The learned Sessions Judge has observed that the said witnesses totally denied the prosecution case and stated that they had not seen any incident. The finding recorded by the Sessions Judge is that the prosecution witnesses stated that they did not know whether Ram Prasad fired on the complainant. The judgment also indicates that prosecution witnesses were declared hostile and did not support the prosecution case and the learned Sessions Judge held that the case under Section 307 of the Penal Code was not made out.

24. In the instant case in respect of incident No. 2 dated 20-1-1985 a regular trial was held by the Sessions Judge and the prosecution witnesses did not support the case put forward by it; the prosecution failed against the petitioner on account of want of evidence. The contention is that in view of this finding, it cannot be said that the incident as is stated as ground No. 2 in Annexure 2 ever really happened. The argument is that it will be treated that the incident was nonexistent as there was no evidence to prove that such an incident took place. In my opinion, in view of the finding recorded by the Sessions Judge in Sessions Trial No. 156 of 1985, it cannot be said that the incident referred to in Annexure 2 at serial No. 2 is an incident which really took place. This being the position it is not possible to uphold the detention order on ground No. 2.

25. Ground No. 3 in Annexure 2 relates to an incident dated 31-1-1985. Learned counsel for the petitioner placed before us certified copy of the judgment in Sessions Trial No. 749 of 1985 in which the petitioner was prosecuted for offences punishable under Sections 394, 353, 504 and 506 of the Penal Code. The trial was in respect of ground No. 3 of Annexure 2. A perusal of the judgment rendered by the Sessions Judge clearly indicates that the prosecution witnesses failed to support the prosecution case and on that account the petitioner was acquitted in the case. For the reasons that I have already indicated in respect of ground No. 2, the detention order cannot be sustained in respect of incident No. 3 also.

26. From what has been observed above, it is obvious that in respect of incidents Nos. 2 and 3 mentioned in Annexure 2, the case was taken for trial before Courts. The Courts held that the prosecution failed to prove the cases. The result of the findings recorded by the Sessions Courts is that the incidents such as are alleged never took place. The learned counsel for the petitioner strenuously contended that since the petitioner has been acquitted in respect of the two remaining charges the detention of the petitioner cannot be continued.

27. On behalf of the petitioner reliance has been placed on Rameshwar Lal Patwari v.

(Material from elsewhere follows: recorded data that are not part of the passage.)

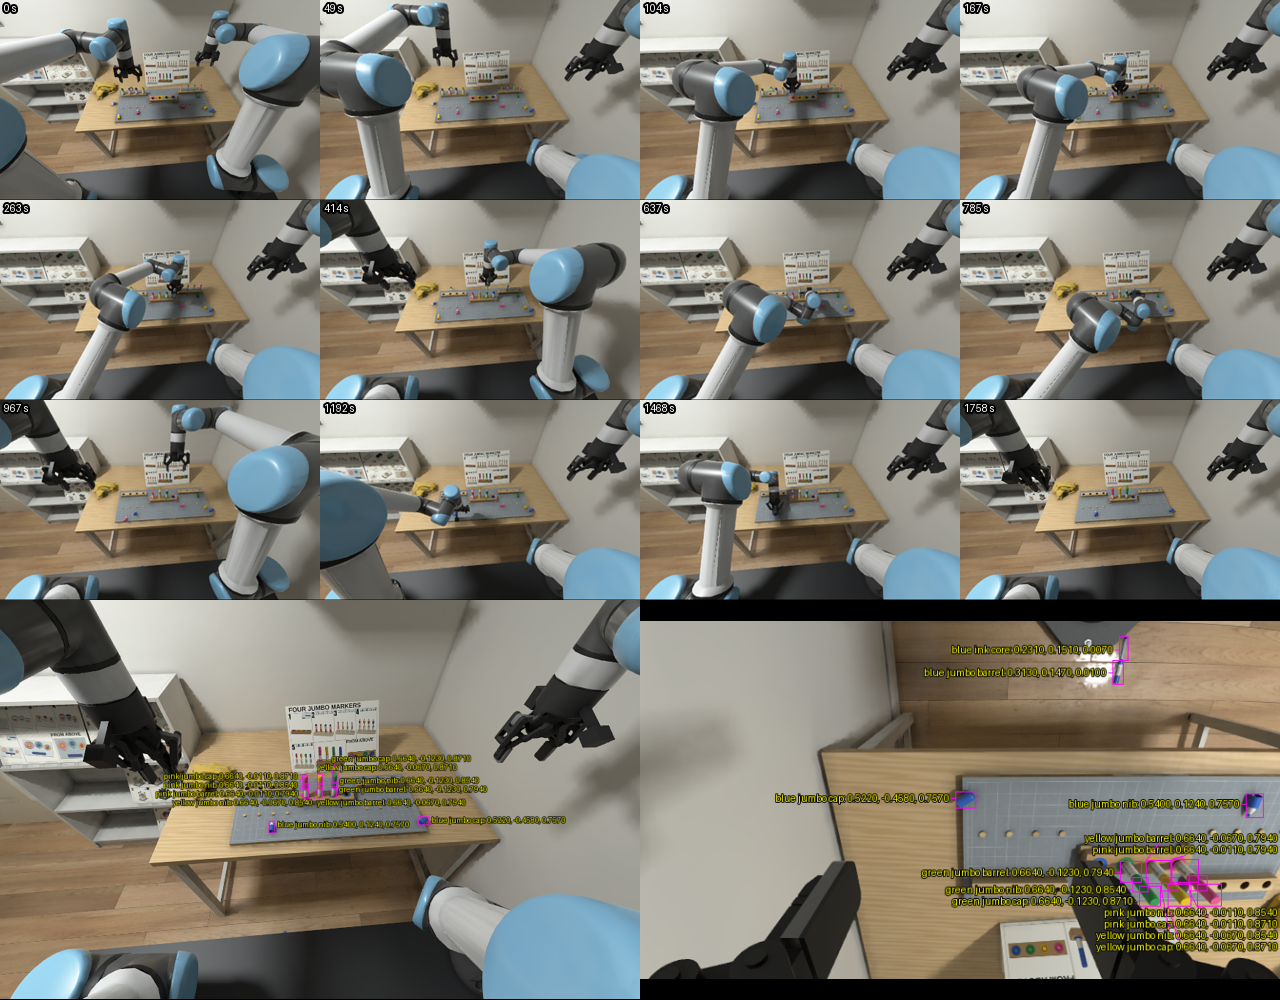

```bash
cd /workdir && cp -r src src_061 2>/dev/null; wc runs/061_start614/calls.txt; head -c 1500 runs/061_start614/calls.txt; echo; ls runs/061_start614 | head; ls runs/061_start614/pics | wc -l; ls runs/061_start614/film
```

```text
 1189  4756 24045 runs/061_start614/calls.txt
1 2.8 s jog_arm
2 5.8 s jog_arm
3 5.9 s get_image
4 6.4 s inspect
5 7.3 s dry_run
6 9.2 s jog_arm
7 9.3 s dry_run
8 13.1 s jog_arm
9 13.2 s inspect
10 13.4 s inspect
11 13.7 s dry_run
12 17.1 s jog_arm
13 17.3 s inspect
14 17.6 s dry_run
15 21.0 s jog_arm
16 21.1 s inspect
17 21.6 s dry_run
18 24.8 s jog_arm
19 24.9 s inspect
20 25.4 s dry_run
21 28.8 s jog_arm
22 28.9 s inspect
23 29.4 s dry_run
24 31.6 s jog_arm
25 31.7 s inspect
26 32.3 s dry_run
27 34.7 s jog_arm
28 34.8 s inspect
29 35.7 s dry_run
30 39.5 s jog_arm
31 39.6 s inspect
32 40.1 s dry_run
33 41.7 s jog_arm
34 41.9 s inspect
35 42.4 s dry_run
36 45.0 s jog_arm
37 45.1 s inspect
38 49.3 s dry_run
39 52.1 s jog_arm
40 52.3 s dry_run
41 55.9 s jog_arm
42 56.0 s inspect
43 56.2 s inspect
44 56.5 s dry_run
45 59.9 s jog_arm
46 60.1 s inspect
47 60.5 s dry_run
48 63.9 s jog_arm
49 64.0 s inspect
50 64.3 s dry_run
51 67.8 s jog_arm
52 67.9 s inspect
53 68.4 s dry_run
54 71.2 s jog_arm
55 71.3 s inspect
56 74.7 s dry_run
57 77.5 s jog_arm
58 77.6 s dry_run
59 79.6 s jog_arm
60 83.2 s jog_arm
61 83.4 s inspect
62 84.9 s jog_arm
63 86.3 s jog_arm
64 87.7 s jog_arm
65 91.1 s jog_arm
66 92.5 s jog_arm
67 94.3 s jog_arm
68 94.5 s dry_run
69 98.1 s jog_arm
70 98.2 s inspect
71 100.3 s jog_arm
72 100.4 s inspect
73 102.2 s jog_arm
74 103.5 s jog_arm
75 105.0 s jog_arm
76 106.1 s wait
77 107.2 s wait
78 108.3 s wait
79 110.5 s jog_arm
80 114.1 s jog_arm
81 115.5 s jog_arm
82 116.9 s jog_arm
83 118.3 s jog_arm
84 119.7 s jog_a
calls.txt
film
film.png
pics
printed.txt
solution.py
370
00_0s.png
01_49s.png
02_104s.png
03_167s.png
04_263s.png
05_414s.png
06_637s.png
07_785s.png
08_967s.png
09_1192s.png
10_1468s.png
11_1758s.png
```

State of Bihar, AIR 1968 SC 1303. The case was under the Preventive Detention Act, 1950. The detention order was passed on a number of grounds and one of the grounds related to a pending case in which the appellant was said to be on bail. Subsequently, the appellant was tried for the offence and acquitted. The said ground was made a ground of detention and Hidayatullah, J. while dealing with this aspect observed as follows : --

"The fourth ground speaks of a pending case in which the appellant is said to be on bail. The grounds were furnished in July, 1967. The appellant was tried for the offence and acquitted as far back as February, 1967.
This ground discloses carelessness which is extremely disturbing.....
If the appellant was tried and acquitted, Government was required to study the judgment of acquittal to discover whether all these allegations had any basis in fact or not. One can understand the use of the case if the acquittal was technical but not when the case was held to be false."

28. The underlined portions of quotation clearly indicates the view of the Supreme Court that if the order of acquittal passed, in favour of the detenu is found to be based on charges which have not been substantiated on regular trial then that incident cannot be made the basis of grounds of detention.

29. The petitioner also placed reliance on Ramesh Yadav v. District Magistrate, Etah, 1985 SCC (Cri) 514 : (AIR 1986 SC 315) and the observation of Rang Nath Misra, J. quoted as follows : --

"The only other incident which was subsequent to the quashing of the previous detention and which may have some nexus with the present order of detention is of 1983. Admittedly, a trial had taken place and there has been acquittal. That ground, therefore, was not available to be used."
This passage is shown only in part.